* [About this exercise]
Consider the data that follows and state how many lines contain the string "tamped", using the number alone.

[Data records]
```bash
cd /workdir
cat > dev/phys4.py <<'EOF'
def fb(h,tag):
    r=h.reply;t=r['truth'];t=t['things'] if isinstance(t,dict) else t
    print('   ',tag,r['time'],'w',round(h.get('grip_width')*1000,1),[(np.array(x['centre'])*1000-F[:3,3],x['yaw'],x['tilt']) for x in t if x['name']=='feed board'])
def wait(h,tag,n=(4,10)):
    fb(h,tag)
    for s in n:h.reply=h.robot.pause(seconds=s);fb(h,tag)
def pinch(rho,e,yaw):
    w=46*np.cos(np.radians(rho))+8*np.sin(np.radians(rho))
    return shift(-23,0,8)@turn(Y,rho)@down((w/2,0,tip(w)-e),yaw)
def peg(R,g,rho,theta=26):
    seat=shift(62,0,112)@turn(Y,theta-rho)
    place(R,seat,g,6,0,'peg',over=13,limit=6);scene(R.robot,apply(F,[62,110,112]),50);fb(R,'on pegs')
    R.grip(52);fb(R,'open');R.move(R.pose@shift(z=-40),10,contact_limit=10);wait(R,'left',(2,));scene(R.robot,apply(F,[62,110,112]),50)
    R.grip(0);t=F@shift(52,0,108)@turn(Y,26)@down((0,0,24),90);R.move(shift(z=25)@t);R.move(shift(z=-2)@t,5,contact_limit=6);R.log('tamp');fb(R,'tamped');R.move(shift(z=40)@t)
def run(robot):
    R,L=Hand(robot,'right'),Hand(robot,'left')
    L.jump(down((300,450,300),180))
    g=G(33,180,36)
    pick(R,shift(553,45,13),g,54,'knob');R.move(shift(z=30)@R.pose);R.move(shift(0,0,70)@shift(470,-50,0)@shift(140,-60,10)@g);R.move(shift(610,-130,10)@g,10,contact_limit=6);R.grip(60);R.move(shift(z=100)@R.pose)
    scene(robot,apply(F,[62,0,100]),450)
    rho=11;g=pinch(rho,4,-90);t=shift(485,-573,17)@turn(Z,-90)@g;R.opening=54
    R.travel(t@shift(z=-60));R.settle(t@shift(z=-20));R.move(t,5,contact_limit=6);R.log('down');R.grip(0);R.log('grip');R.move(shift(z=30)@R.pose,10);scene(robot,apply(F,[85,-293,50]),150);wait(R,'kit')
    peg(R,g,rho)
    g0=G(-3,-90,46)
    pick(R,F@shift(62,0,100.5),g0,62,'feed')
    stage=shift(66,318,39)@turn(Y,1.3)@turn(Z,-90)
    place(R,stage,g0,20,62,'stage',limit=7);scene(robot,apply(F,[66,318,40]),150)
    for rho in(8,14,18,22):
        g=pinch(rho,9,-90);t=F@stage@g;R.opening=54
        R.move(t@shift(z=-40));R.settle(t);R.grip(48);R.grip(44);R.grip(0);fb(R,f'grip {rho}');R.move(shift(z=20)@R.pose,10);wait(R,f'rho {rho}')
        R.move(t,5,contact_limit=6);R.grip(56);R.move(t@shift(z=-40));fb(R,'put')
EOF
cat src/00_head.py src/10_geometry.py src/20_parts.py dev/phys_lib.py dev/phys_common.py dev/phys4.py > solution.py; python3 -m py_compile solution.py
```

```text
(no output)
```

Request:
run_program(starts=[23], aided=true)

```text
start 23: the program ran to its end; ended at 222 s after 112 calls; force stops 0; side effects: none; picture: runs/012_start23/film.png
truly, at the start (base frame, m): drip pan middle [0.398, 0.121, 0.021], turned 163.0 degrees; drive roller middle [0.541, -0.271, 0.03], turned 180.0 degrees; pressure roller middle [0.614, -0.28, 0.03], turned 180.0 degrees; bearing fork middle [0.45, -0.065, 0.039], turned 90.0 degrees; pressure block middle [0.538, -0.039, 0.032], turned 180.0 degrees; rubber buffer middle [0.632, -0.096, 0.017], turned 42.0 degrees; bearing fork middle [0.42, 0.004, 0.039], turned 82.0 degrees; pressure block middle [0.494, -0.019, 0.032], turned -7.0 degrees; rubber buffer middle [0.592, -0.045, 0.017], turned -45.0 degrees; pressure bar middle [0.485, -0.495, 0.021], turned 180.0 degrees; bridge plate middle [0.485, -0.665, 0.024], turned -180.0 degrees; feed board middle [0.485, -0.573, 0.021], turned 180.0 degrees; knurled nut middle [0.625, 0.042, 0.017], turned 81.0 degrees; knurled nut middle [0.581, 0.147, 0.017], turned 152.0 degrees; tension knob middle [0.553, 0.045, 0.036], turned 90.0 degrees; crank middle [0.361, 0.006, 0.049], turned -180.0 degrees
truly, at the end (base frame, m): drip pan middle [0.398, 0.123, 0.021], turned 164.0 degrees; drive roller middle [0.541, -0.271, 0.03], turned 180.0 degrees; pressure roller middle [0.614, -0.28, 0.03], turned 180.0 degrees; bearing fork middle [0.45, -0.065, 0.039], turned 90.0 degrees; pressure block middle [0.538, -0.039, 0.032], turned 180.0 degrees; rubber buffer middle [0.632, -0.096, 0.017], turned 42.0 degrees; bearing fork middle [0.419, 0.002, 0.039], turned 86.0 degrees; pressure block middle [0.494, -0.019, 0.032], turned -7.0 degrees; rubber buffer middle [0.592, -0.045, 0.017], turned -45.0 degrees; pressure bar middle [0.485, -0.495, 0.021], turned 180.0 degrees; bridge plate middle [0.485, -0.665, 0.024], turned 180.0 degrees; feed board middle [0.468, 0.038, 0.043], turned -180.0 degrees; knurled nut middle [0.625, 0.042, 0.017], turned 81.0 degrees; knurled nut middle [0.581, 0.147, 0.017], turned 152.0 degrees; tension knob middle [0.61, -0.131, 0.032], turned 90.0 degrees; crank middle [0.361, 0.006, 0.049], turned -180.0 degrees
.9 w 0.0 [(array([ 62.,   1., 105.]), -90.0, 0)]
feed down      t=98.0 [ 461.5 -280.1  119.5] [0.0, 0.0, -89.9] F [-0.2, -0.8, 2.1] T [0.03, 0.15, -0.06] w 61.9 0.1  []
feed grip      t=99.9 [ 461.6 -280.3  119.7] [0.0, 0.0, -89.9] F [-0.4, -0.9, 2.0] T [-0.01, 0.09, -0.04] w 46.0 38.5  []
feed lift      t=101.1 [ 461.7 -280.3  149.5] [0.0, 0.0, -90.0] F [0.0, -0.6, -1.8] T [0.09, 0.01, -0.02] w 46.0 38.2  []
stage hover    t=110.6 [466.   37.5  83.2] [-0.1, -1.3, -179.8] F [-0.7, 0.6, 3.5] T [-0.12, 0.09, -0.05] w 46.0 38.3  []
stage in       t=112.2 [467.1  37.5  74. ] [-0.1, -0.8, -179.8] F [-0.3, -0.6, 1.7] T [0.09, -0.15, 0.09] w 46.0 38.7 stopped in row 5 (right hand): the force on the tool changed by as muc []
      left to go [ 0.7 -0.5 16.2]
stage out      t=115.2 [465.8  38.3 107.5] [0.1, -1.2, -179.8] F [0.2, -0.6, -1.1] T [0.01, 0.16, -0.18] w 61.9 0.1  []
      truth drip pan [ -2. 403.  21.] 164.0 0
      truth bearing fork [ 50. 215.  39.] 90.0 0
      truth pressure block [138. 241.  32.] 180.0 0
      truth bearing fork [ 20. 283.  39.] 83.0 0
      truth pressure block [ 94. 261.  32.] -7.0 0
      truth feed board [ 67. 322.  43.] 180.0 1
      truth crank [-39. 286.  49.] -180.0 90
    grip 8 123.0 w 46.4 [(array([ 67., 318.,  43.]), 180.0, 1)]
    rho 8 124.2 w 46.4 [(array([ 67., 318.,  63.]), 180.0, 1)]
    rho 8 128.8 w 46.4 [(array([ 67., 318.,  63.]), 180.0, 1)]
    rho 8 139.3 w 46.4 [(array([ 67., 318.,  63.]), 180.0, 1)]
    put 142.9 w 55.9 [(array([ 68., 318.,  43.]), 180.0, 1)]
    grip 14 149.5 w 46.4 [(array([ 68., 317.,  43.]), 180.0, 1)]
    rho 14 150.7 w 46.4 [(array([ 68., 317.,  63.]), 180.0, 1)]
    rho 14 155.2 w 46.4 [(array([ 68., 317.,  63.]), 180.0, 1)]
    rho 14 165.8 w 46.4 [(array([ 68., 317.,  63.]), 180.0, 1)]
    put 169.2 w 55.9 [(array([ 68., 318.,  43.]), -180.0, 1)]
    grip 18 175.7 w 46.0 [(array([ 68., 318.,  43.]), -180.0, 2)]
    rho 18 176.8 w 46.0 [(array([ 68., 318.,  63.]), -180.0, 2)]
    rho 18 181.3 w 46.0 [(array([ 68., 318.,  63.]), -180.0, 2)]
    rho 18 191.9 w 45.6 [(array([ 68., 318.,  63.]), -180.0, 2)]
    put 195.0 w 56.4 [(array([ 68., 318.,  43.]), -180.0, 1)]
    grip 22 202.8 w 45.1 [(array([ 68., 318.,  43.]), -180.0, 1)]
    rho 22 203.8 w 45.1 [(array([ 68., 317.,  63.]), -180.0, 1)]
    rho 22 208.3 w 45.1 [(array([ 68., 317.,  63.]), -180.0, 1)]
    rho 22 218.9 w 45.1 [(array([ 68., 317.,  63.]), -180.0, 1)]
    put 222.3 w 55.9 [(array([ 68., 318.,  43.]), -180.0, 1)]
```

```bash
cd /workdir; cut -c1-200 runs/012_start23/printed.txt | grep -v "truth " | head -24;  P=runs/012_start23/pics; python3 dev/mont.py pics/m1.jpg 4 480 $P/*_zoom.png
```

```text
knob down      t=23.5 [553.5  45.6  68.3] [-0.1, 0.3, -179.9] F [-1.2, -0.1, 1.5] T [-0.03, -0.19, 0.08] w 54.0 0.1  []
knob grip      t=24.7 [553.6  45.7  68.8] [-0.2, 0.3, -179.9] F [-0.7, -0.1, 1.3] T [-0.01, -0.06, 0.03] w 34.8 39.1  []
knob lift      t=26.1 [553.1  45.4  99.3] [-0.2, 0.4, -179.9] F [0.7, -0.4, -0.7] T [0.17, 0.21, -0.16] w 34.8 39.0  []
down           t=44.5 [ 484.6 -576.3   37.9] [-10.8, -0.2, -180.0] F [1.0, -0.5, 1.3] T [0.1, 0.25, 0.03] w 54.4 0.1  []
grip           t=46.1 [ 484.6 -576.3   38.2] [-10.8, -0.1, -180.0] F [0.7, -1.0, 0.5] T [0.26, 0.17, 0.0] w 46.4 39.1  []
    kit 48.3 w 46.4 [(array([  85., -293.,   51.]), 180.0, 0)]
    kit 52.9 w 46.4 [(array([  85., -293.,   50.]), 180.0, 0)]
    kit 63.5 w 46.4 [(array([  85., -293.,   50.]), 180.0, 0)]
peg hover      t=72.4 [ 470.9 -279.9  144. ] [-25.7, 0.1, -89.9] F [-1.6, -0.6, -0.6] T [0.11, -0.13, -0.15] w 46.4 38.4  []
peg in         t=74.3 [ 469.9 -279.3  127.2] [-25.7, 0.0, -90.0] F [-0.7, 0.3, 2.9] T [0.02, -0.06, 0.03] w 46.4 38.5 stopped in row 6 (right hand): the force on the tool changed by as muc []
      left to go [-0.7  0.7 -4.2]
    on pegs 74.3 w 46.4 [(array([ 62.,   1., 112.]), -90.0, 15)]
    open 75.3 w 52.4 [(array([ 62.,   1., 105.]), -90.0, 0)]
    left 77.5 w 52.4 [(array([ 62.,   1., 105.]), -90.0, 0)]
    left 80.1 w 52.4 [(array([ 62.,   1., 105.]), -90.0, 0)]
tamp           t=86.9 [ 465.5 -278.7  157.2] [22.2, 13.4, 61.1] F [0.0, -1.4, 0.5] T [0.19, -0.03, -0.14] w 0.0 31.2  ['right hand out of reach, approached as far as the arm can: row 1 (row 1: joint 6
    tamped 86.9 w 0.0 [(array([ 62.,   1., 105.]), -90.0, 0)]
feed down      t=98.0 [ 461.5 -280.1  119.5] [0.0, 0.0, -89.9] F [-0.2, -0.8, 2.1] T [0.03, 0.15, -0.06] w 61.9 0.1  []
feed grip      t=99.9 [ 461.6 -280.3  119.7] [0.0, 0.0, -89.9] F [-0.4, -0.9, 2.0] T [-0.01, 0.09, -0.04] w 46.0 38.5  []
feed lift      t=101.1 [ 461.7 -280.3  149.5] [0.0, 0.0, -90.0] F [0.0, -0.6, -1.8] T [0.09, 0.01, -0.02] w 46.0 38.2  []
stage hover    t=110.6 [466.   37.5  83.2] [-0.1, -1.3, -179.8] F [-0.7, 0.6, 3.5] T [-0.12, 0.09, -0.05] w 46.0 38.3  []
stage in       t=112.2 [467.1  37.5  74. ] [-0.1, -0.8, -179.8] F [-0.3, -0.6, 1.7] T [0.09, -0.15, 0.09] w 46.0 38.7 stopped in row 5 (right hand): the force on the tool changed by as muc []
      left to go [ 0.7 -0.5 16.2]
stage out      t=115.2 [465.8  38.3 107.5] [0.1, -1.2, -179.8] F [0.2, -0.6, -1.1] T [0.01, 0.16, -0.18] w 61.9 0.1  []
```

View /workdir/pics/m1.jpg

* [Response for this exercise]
2